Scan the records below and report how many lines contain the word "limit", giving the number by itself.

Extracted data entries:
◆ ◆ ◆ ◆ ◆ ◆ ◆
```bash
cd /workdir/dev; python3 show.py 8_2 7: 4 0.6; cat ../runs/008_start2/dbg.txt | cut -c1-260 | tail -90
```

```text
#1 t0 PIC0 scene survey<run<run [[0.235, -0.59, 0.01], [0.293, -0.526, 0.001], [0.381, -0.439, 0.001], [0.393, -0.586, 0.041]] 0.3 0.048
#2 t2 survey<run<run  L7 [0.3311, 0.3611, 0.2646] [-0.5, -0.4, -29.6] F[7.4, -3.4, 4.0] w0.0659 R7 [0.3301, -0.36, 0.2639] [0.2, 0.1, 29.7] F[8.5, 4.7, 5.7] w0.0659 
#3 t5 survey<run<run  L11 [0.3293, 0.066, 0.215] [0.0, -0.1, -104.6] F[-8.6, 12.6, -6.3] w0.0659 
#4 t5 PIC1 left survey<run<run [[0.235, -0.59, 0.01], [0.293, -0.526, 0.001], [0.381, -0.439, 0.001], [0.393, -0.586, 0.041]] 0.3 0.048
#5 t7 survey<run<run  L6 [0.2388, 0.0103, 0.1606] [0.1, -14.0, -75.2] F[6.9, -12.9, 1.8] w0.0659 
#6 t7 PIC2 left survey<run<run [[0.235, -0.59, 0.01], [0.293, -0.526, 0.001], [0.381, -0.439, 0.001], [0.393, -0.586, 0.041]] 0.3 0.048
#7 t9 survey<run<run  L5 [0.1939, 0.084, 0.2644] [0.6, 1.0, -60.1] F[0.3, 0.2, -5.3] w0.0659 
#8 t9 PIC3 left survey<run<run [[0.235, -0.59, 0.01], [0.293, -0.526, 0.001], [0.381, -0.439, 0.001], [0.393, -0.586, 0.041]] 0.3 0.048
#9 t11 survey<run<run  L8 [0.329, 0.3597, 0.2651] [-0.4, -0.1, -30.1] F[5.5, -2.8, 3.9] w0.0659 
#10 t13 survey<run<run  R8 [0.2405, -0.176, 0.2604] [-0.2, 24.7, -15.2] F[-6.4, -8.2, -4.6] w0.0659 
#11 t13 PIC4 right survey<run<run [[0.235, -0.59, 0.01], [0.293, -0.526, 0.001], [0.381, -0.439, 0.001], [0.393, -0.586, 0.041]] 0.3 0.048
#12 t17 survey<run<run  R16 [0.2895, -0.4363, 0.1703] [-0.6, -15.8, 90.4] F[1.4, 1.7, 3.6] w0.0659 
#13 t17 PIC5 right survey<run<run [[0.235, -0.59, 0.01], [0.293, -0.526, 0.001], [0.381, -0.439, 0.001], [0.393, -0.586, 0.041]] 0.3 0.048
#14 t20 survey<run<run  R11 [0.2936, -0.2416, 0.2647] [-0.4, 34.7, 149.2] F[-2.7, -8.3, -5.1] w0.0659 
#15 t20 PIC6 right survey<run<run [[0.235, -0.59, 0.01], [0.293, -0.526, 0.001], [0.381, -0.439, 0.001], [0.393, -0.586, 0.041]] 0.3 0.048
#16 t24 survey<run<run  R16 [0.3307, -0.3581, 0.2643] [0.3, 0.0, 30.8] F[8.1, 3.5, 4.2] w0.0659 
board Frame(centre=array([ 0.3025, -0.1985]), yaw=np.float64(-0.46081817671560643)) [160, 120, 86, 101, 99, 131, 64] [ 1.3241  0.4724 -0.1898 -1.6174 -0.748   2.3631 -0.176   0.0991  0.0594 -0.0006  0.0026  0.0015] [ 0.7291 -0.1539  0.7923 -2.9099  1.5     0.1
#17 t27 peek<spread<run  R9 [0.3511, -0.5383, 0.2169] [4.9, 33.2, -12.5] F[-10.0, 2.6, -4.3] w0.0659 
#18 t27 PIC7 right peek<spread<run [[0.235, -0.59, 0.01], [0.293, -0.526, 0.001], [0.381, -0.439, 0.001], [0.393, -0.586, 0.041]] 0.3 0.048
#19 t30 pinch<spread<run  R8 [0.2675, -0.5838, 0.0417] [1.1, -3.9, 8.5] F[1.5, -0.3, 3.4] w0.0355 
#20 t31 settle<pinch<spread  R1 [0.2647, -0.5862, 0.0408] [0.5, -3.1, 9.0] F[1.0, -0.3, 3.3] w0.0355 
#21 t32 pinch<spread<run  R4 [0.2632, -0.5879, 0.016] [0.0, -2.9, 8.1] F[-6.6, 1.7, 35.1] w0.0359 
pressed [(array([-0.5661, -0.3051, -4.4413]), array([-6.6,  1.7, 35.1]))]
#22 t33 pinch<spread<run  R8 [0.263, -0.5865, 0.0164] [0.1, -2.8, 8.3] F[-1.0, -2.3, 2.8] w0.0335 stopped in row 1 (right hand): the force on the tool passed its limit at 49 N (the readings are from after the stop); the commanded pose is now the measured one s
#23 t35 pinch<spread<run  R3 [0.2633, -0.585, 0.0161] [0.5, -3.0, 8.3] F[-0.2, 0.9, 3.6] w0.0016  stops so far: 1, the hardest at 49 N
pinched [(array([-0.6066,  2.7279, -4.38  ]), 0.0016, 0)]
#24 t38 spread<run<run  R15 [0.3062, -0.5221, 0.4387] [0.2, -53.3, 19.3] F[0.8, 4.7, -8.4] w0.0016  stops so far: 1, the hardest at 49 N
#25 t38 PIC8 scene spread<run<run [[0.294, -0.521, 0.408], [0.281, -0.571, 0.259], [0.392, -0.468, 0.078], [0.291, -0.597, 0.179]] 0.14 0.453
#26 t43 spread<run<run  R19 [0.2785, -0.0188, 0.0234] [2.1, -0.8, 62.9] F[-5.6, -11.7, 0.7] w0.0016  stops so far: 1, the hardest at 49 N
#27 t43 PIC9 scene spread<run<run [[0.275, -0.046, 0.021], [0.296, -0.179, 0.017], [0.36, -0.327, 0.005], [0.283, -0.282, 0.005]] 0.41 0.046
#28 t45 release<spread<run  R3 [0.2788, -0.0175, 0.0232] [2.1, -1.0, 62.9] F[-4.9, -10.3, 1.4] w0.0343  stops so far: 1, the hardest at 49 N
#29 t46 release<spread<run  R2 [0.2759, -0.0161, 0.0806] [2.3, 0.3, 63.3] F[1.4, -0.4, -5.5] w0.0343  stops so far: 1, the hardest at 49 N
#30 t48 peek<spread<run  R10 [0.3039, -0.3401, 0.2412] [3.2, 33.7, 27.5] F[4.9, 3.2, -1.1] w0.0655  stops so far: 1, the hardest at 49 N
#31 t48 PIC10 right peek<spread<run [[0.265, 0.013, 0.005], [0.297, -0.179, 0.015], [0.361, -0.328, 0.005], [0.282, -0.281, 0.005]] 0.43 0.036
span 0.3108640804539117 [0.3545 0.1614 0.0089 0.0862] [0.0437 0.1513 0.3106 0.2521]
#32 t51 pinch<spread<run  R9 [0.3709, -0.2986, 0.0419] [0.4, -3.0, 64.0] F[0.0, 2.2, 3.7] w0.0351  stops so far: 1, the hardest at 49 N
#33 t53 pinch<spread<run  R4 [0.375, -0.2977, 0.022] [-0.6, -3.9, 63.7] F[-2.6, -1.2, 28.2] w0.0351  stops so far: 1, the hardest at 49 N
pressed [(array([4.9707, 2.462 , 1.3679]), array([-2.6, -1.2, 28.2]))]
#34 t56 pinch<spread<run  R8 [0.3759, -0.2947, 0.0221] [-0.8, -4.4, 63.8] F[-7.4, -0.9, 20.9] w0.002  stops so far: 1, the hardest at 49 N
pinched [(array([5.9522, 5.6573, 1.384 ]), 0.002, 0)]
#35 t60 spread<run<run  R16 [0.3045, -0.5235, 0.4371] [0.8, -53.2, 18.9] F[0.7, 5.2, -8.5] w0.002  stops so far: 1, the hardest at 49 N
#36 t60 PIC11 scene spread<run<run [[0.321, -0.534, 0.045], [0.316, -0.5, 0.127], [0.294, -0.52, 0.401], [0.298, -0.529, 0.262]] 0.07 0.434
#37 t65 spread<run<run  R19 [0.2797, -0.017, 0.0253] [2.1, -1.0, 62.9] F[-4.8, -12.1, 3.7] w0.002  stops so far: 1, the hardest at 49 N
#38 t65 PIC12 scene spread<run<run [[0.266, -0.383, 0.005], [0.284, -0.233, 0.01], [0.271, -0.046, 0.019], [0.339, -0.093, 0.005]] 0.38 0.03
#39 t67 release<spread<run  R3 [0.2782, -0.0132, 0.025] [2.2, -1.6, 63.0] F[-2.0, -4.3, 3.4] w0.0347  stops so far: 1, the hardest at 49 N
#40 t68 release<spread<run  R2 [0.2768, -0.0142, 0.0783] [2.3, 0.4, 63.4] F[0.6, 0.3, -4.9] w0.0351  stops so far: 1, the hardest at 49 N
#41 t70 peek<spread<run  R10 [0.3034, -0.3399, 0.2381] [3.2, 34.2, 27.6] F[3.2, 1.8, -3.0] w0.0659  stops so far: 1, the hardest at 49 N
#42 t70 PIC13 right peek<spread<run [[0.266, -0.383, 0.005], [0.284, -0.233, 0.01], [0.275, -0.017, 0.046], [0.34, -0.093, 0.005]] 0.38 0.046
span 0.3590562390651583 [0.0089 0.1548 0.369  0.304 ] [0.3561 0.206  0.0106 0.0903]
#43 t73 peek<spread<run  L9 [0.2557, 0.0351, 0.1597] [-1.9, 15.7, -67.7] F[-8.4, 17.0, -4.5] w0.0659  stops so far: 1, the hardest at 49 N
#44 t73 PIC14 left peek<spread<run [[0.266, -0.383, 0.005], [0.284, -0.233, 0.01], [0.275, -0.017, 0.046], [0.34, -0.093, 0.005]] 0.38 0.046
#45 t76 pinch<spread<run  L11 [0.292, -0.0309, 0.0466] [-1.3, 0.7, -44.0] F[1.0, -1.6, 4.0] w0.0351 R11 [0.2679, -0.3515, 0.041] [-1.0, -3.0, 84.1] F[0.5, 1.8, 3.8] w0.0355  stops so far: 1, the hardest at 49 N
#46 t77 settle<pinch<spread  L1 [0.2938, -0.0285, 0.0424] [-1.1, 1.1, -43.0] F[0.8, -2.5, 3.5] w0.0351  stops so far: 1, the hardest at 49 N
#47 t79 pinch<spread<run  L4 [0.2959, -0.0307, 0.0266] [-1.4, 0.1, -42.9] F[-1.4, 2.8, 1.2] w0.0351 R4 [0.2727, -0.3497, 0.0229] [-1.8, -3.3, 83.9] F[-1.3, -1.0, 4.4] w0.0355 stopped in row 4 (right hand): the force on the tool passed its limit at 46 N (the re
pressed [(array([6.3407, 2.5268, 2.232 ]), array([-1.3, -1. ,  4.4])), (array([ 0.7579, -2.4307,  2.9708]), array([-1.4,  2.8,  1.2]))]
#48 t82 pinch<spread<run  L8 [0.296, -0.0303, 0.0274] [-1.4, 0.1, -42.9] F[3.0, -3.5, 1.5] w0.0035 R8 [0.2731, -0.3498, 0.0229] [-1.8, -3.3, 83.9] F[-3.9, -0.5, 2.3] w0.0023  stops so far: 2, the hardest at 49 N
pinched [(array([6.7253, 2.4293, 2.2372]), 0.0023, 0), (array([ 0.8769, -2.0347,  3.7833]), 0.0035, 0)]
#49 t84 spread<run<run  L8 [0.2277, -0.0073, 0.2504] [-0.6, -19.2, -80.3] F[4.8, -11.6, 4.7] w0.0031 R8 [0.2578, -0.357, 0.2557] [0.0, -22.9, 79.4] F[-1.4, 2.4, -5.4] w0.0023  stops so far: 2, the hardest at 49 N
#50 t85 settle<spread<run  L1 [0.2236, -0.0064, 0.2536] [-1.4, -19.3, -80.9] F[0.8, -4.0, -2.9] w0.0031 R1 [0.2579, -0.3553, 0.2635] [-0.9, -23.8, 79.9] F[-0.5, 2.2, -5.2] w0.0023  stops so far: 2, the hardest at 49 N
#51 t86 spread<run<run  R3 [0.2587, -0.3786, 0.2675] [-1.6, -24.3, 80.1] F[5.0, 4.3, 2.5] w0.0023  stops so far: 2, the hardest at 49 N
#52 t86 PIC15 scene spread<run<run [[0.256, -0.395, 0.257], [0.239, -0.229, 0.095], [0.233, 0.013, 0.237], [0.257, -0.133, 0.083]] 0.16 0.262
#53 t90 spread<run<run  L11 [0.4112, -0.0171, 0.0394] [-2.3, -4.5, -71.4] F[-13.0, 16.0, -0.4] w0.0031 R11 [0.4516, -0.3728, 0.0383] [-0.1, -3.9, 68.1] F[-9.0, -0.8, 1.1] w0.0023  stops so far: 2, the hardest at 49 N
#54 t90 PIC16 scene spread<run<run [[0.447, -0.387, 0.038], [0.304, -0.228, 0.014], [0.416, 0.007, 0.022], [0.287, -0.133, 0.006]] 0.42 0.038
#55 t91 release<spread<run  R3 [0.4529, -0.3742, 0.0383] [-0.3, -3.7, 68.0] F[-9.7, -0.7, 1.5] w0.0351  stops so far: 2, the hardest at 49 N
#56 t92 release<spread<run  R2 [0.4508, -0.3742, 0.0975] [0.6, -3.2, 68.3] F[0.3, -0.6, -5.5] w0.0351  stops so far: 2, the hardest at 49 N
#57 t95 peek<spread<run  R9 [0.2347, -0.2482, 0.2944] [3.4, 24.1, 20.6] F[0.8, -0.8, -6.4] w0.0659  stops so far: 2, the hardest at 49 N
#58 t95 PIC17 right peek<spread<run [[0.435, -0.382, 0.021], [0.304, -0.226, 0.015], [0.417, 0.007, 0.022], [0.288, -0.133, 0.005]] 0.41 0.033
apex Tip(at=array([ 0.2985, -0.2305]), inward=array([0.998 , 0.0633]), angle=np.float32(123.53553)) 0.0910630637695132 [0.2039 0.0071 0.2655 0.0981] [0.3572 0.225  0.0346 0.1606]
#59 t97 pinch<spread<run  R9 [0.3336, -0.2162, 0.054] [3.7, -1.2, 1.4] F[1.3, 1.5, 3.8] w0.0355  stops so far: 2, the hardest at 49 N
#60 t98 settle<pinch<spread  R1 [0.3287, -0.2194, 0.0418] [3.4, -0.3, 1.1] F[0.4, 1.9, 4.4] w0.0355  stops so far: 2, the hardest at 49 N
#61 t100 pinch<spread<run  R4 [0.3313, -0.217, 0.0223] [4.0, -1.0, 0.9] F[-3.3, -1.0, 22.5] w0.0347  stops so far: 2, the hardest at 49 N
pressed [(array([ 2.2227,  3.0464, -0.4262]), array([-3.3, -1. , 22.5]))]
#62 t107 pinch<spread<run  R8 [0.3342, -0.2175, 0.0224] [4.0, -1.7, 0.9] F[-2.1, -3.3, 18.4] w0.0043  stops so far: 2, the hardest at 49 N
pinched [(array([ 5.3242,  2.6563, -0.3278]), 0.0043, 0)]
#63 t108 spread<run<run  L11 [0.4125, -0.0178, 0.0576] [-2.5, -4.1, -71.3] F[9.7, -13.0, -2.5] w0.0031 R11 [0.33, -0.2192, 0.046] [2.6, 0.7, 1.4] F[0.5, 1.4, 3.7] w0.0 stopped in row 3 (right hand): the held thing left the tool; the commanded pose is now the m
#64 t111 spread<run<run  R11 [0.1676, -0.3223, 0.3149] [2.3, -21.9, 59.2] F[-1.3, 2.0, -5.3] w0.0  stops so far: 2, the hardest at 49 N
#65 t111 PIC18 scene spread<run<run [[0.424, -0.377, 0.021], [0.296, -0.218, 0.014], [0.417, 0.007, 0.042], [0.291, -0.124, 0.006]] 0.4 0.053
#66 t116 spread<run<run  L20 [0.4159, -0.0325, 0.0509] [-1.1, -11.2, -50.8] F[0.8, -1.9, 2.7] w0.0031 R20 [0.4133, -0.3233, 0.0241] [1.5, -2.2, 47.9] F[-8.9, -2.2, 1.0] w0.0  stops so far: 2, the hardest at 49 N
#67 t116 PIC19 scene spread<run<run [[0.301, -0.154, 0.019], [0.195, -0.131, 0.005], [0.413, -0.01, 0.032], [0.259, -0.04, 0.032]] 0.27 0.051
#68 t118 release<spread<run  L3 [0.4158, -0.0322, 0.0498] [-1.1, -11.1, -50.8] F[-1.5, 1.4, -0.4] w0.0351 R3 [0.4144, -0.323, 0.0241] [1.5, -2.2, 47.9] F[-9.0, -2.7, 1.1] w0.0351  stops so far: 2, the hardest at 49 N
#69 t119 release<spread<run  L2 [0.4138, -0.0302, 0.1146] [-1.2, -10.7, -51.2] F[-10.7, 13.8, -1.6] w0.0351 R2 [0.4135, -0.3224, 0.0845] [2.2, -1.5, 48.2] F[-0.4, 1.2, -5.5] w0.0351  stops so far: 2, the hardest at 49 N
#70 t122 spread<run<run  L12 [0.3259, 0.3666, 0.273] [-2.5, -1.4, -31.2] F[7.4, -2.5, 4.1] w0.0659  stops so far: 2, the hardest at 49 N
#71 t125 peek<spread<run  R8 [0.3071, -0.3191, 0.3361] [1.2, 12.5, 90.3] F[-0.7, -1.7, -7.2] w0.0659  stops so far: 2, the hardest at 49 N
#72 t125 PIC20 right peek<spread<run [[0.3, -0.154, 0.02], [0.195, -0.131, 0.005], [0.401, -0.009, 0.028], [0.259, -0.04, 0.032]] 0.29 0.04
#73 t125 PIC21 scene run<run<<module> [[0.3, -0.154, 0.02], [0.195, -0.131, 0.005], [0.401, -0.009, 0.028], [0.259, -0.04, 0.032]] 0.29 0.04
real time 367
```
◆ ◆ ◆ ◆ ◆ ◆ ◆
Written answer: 2